Summary: We consider the following prescribed curvature problem involving polyharmonic operator: \[ \begin{aligned}D_mu=Q(|y'|,y'')u^{m^*-1},u> 0,u \in\mathcal{H}^m(\mathbb{S}^N),\end{aligned} \] where \(m^*=\frac{2N}{N-2m}\), \(N\ge 4m+1\), \(m\in\mathbb{N}_+\), \((y',y'')\in\mathbb{R}^2 \times\mathbb{R}^{N-2}\), and \(Q(|y'|,y'')\) is a bounded nonnegative function in \(\mathbb{R}^+ \times\mathbb{R}^{N-2}\). \(\mathbb{S}^N\) is the unit sphere with induced Riemannian metric \(g\), \(D_m\) is the polyharmonic operator given by \(D_m=\prod_{k=1}^m(-\Delta_g+\frac{1}{4}(N-2k)(N+2k-2))\), where \(\Delta_g\) is the Laplace-Beltrami operator on \(\mathbb{S}^N\).
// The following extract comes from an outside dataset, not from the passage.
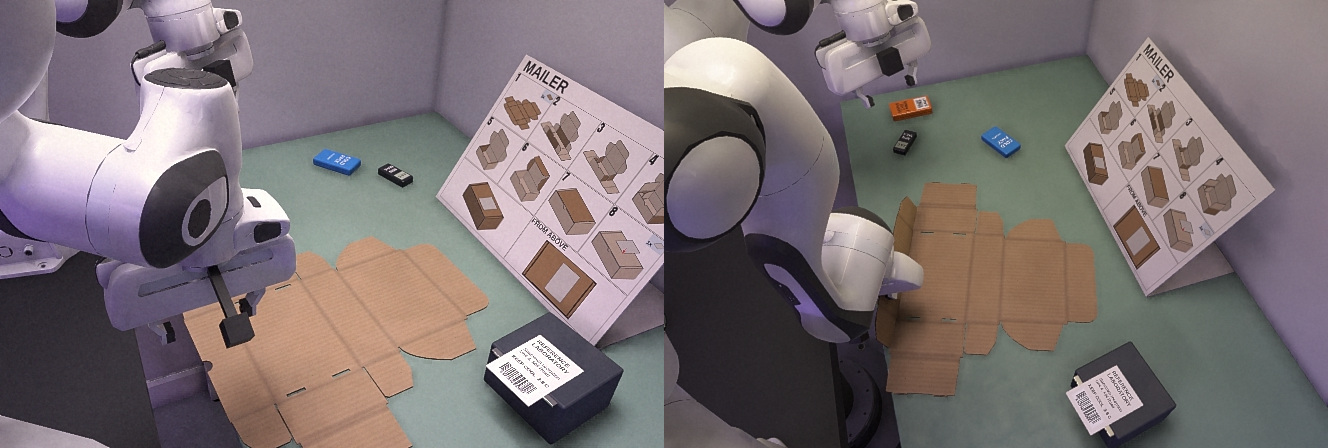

By using a finite reduction argument and local Pohozaev-type identities for polyharmonic operator, we prove that if \(N\ge 4m+1\) and \(Q(r,y'')\) has a stable critical point \((r_0,y_0'')\), then the above problem has infinitely many solutions, whose energy can be arbitrarily large.

MSC:

35J60 Nonlinear elliptic equations
35B38 Critical points of functionals in context of PDEs (e.g., energy functionals)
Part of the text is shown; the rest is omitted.